A Go-based HTTP-like protocol over WebSocket for building scalable, customizable instant messaging servers.

GitHubGitHub
688 stars138 forks0 contributors

What is lhttp?

lhttp is a custom protocol built on top of WebSocket designed to simplify the creation of scalable instant messaging (IM) services without relying on XMPP. It provides a familiar HTTP-like structure for messages, enabling real-time, bidirectional communication with features like publish/subscribe and cluster support. It solves the problem of building performant, customizable IM systems with a simpler protocol than traditional options.

Target Audience

Developers and engineers building scalable instant messaging services, chat applications, or real-time notification systems who want to avoid the complexity of XMPP. It is also suitable for those needing a WebSocket-based protocol that integrates easily with existing HTTP services in languages like PHP, Java, and Python.

Value Proposition

Developers choose lhttp for its high performance, simplicity, and flexibility, offering a protocol that can publish 10,000 messages in 0.04 seconds on modest hardware.
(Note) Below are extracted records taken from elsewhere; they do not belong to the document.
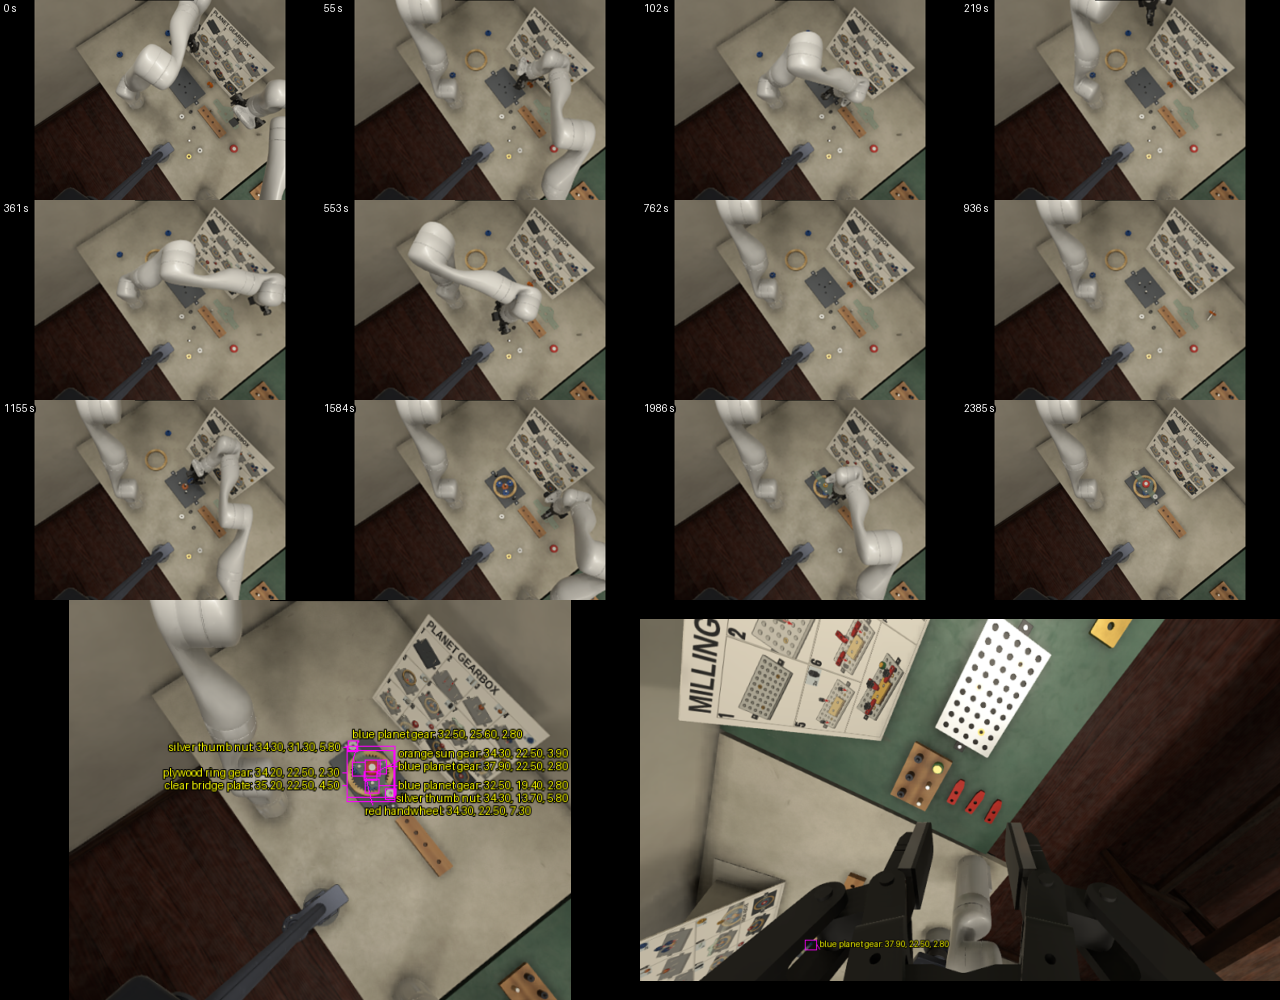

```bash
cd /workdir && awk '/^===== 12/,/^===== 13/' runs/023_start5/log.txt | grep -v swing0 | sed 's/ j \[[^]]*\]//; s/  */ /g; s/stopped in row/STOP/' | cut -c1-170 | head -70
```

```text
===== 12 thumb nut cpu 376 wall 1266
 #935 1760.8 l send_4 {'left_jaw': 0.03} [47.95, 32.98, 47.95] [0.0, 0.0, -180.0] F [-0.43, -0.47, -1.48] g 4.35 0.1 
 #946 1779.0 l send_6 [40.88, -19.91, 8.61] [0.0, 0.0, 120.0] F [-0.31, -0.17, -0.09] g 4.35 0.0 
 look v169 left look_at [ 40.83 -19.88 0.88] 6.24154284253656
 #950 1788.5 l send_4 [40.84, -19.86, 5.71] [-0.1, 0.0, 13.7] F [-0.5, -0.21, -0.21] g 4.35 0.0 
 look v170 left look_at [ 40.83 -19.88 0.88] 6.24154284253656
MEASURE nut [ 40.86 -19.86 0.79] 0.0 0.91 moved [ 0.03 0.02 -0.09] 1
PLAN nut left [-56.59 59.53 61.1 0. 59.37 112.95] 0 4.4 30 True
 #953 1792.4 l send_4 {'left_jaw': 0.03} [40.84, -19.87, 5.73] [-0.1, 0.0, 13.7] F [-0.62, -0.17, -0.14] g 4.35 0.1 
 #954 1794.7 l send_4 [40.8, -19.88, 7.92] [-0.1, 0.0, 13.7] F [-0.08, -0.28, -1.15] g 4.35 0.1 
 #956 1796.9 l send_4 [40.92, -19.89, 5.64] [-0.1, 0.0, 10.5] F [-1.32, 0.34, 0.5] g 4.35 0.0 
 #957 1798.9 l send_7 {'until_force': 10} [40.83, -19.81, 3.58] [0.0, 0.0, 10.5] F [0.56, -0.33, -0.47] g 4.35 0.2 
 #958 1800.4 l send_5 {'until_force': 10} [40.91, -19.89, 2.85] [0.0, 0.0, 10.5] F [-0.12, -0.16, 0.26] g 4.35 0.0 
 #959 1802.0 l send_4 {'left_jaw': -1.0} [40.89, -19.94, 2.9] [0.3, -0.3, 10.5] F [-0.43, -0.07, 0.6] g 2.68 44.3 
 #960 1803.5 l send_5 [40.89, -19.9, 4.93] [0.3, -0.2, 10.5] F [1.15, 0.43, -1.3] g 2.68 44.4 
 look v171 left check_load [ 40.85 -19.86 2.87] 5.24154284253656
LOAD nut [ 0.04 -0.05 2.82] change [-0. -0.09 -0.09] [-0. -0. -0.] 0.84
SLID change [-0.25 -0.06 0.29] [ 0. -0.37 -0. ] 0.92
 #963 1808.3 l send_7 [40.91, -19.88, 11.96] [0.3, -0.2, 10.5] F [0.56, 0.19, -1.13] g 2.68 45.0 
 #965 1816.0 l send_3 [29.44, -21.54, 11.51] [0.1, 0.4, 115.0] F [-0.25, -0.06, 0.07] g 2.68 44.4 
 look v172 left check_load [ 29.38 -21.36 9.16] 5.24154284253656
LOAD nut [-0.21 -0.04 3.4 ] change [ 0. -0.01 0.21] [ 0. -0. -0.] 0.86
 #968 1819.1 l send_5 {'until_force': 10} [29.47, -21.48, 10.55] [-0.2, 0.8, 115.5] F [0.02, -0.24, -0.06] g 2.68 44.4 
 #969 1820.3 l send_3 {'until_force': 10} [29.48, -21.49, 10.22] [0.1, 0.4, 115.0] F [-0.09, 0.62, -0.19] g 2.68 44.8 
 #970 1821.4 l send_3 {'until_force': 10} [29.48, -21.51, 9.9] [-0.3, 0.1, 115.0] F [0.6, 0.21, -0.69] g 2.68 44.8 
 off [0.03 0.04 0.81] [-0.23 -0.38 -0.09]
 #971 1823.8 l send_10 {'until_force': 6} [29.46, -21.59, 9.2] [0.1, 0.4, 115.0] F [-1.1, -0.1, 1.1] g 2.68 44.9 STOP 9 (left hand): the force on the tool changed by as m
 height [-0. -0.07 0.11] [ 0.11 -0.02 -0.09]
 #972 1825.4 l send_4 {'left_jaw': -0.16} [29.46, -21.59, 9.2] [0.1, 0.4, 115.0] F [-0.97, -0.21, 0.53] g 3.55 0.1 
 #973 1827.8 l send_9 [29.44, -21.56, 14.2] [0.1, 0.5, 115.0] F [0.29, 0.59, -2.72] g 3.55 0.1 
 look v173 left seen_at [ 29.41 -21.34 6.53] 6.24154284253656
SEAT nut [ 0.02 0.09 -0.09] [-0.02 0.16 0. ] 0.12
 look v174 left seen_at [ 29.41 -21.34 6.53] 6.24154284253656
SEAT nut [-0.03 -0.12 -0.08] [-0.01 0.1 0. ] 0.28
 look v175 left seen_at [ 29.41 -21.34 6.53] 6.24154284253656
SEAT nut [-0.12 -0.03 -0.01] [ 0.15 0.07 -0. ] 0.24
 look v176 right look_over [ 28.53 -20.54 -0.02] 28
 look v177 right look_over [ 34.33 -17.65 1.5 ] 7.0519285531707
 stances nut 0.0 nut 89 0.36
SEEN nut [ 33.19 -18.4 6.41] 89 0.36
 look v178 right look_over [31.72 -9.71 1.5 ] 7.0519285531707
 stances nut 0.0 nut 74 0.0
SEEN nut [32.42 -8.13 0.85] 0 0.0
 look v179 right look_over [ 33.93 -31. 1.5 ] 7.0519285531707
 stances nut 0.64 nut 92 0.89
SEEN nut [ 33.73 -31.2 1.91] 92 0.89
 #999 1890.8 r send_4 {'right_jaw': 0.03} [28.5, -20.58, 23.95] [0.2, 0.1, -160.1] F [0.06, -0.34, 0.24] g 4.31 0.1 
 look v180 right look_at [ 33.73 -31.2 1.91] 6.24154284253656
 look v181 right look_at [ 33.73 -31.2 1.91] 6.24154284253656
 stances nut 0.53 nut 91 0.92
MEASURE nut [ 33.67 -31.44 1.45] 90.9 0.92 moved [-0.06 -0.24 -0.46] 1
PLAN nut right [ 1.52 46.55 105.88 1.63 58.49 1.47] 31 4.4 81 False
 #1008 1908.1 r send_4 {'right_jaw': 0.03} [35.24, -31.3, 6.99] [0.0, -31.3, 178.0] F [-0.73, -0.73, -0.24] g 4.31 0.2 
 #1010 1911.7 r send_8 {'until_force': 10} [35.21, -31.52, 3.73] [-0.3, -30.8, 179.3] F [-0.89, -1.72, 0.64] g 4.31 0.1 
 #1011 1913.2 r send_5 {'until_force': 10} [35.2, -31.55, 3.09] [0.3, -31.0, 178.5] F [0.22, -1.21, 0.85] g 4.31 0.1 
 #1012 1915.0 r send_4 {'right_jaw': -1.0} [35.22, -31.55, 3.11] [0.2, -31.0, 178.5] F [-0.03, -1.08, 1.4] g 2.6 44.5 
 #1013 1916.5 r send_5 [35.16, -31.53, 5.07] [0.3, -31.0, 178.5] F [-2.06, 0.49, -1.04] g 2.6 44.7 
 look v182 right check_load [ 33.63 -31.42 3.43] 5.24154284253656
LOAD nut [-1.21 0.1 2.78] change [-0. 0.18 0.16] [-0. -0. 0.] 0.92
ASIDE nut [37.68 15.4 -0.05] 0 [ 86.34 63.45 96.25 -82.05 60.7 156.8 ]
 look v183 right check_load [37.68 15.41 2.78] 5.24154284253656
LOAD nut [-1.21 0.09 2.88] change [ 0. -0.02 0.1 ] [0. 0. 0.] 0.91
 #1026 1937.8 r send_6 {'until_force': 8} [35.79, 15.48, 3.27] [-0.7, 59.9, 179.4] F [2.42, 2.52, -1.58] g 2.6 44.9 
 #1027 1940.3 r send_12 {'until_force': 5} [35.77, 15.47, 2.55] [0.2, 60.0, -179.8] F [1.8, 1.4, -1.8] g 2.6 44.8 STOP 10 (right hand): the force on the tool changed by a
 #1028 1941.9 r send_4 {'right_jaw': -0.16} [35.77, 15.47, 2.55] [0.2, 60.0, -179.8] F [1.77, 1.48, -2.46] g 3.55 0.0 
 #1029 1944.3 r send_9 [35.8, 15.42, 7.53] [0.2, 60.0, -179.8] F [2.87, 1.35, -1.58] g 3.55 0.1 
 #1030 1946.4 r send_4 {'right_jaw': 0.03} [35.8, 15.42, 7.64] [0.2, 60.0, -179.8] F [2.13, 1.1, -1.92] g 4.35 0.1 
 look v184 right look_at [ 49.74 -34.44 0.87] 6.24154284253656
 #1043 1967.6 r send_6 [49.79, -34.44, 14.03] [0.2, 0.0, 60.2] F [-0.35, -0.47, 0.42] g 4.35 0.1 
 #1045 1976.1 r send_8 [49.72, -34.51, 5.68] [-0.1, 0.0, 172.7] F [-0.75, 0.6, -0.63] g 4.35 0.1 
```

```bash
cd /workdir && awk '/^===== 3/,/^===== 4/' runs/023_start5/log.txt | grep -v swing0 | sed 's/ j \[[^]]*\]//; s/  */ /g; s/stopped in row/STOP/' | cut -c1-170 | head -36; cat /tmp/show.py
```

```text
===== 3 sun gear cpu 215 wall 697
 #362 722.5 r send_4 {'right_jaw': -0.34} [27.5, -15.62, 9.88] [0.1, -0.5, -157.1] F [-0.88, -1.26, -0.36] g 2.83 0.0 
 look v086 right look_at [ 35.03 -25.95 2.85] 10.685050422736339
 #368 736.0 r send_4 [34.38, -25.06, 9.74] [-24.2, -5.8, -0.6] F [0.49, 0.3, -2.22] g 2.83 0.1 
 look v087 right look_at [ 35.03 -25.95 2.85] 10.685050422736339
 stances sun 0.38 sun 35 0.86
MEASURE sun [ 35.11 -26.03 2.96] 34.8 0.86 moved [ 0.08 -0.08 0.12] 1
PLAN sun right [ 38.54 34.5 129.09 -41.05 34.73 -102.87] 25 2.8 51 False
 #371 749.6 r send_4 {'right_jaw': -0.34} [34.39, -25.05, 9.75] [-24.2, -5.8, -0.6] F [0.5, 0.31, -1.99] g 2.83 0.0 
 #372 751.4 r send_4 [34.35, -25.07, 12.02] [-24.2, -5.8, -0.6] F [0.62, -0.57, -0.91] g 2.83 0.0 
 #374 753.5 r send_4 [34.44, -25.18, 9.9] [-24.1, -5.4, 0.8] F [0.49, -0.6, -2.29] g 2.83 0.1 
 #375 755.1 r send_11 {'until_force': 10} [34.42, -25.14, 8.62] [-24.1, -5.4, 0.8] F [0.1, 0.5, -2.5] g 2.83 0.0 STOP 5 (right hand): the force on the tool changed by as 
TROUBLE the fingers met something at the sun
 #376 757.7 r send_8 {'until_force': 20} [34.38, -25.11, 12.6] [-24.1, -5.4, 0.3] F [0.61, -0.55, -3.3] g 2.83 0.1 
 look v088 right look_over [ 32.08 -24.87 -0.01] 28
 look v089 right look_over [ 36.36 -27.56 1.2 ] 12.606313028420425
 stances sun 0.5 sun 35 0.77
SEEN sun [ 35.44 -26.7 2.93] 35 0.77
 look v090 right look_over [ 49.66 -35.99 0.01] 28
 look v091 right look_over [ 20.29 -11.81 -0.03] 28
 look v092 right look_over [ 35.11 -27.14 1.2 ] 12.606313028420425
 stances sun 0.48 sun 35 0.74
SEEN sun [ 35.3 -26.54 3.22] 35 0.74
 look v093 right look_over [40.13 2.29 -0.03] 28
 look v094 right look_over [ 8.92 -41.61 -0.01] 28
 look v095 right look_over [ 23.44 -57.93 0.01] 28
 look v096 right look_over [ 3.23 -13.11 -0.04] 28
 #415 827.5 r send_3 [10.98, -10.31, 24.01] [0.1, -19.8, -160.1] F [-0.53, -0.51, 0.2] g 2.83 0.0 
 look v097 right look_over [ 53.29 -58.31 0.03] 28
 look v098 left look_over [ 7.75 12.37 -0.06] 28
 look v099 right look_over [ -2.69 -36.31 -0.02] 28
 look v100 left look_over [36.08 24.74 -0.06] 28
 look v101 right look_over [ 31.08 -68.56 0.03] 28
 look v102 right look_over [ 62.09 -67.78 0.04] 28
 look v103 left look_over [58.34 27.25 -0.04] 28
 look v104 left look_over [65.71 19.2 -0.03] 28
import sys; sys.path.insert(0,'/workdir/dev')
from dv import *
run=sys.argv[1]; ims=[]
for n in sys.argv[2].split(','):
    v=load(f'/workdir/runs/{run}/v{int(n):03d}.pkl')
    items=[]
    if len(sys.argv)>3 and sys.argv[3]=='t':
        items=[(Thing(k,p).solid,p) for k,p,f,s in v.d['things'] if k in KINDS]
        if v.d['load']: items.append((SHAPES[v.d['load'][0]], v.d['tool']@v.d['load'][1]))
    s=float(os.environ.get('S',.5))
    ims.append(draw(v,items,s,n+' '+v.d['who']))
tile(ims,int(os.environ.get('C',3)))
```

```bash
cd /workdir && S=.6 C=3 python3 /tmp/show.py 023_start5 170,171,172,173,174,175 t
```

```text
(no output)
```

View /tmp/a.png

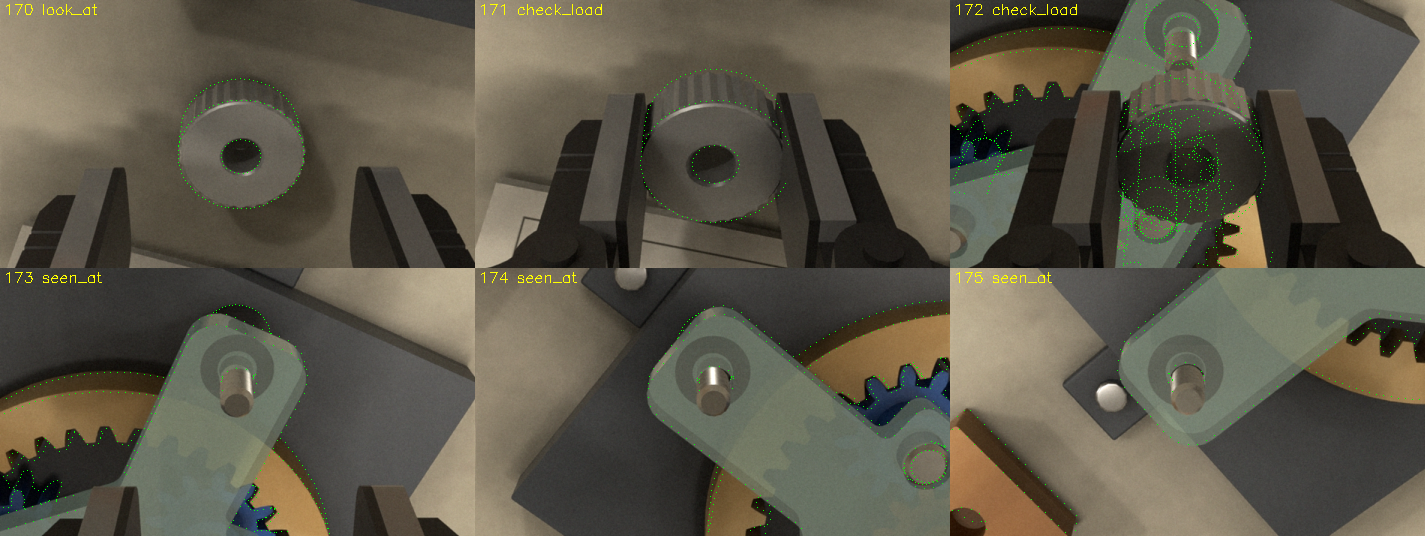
Its unique selling point is combining WebSocket real-time capabilities with an HTTP-like message structure and built-in cluster support, allowing for easy customization and horizontal scaling without the overhead of traditional IM protocols.

Overview

go websocket, a better way to buid your IM server

Use Cases

Best For

  • Building scalable instant messaging (IM) services or chat applications without using XMPP.
  • Creating real-time, bidirectional communication systems that require a simple, customizable protocol.
  • Implementing publish/subscribe messaging models with channel-based communication for notifications or updates.
  • Developing systems that need to integrate WebSocket-based real-time features with existing HTTP services in multiple languages.
  • Handling multipart data efficiently, such as file uploads, using byte offsets for performance.
  • Proxying or forwarding messages to external HTTP servers for processing, logging, or integration with upstream services.

Not Ideal For

  • Projects requiring industry-standard protocols like MQTT or XMPP for interoperability with existing systems.
  • Serverless or cloud-native applications where deploying a separate message broker (gnatsd) is not feasible.
  • Teams needing extensive, ready-to-use client SDKs in languages beyond JavaScript and C, such as Swift or .NET.
  • Applications prioritizing out-of-the-box solutions with minimal setup, like Firebase or pre-built chat services.

Pros & Cons

Pros

High Performance Messaging

The README states lhttp can publish 10,000 messages in 0.04 seconds on modest hardware (single-core CPU, 1GB memory), making it exceptionally fast for real-time applications.

Built-in Cluster Support

lhttp is designed to scale horizontally using a message center cluster (gnatsd), as shown in the architecture diagram, allowing multiple servers to handle load.

Seamless HTTP Integration

It works well with HTTP, enabling interoperability with languages like PHP, Java, and Python through standard HTTP POST requests for publishing messages, as demonstrated in the upstream feature.

Flexible Customization

Developers can define custom processors and commands, with everything being customizable, as illustrated in the usage examples where BaseProcessor is extended for chat functionality.

Cons

External gnatsd Dependency

Clustering requires running gnatsd as a separate message broker, adding deployment and management overhead beyond the core lhttp server.

Limited SDK Ecosystem

Only the JavaScript SDK is complete; the C SDK is marked as in progress, restricting client-side development in other languages without custom implementation.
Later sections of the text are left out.